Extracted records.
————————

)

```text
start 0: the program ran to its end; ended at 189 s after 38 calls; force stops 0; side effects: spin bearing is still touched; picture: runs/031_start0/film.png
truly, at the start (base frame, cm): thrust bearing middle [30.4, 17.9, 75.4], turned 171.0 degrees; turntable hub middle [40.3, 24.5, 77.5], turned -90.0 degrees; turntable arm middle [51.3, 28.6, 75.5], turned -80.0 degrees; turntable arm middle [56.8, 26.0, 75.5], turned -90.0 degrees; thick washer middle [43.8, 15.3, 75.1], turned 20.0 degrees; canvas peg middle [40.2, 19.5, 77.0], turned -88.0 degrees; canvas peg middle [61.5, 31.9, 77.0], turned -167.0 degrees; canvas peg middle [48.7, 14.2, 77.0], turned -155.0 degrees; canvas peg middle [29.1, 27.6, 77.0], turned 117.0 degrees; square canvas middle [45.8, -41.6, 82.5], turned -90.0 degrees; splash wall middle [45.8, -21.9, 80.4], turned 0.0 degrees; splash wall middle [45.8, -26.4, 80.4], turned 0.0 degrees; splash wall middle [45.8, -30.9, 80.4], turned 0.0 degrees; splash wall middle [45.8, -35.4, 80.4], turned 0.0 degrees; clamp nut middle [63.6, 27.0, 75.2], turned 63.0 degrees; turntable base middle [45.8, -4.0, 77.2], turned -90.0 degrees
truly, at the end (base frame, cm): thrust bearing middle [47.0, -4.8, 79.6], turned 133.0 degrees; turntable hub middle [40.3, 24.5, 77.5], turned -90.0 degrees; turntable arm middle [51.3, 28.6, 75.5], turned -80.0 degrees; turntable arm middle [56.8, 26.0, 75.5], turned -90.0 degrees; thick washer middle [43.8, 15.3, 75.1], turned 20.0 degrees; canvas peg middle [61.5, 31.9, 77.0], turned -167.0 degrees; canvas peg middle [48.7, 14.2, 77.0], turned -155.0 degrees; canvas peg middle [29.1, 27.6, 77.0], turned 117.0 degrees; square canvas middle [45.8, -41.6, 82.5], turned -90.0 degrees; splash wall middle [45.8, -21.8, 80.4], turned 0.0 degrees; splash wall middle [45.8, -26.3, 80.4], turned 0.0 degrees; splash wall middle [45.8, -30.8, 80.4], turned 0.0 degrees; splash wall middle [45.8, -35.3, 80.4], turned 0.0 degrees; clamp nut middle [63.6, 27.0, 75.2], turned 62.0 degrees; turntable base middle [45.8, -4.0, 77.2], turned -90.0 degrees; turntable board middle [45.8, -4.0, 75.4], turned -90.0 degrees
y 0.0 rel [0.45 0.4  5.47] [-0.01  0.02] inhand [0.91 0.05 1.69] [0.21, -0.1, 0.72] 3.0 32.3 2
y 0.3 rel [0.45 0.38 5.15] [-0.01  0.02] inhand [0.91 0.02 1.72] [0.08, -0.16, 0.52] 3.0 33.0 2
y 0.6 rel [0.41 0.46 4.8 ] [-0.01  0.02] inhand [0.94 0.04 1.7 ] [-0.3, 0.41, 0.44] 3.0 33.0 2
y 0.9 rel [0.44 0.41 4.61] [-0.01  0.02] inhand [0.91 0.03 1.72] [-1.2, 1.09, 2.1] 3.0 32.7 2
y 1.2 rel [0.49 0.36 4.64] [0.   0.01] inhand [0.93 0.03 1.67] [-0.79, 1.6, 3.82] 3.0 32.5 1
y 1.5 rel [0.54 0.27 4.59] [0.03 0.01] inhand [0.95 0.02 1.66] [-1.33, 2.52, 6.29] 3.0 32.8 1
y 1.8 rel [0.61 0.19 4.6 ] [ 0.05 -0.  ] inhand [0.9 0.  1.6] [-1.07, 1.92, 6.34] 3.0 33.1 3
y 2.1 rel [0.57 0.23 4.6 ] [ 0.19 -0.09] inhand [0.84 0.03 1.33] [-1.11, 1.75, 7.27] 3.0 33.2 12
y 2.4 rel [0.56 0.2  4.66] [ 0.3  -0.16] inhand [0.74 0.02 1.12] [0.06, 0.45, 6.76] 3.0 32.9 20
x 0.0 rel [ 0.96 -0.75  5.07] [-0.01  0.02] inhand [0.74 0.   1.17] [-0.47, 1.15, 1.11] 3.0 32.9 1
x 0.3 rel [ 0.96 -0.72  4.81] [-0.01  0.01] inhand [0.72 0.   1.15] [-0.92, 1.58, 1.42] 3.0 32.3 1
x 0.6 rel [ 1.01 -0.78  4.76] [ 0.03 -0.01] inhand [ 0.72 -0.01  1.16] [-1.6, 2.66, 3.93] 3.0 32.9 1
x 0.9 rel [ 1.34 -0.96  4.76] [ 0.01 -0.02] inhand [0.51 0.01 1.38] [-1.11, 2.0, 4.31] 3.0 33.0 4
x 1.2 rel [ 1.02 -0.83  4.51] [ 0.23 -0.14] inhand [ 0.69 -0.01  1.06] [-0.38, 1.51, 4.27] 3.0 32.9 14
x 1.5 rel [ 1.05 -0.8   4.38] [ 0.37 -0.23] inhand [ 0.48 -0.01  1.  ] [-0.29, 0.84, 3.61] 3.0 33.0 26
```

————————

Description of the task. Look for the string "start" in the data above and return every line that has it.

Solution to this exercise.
start 0: the program ran to its end; ended at 189 s after 38 calls; force stops 0; side effects: spin bearing is still touched; picture: runs/031_start0/film.png
truly, at the start (base frame, cm): thrust bearing middle [30.4, 17.9, 75.4], turned 171.0 degrees; turntable hub middle [40.3, 24.5, 77.5], turned -90.0 degrees; turntable arm middle [51.3, 28.6, 75.5], turned -80.0 degrees; turntable arm middle [56.8, 26.0, 75.5], turned -90.0 degrees; thick washer middle [43.8, 15.3, 75.1], turned 20.0 degrees; canvas peg middle [40.2, 19.5, 77.0], turned -88.0 degrees; canvas peg middle [61.5, 31.9, 77.0], turned -167.0 degrees; canvas peg middle [48.7, 14.2, 77.0], turned -155.0 degrees; canvas peg middle [29.1, 27.6, 77.0], turned 117.0 degrees; square canvas middle [45.8, -41.6, 82.5], turned -90.0 degrees; splash wall middle [45.8, -21.9, 80.4], turned 0.0 degrees; splash wall middle [45.8, -26.4, 80.4], turned 0.0 degrees; splash wall middle [45.8, -30.9, 80.4], turned 0.0 degrees; splash wall middle [45.8, -35.4, 80.4], turned 0.0 degrees; clamp nut middle [63.6, 27.0, 75.2], turned 63.0 degrees; turntable base middle [45.8, -4.0, 77.2], turned -90.0 degrees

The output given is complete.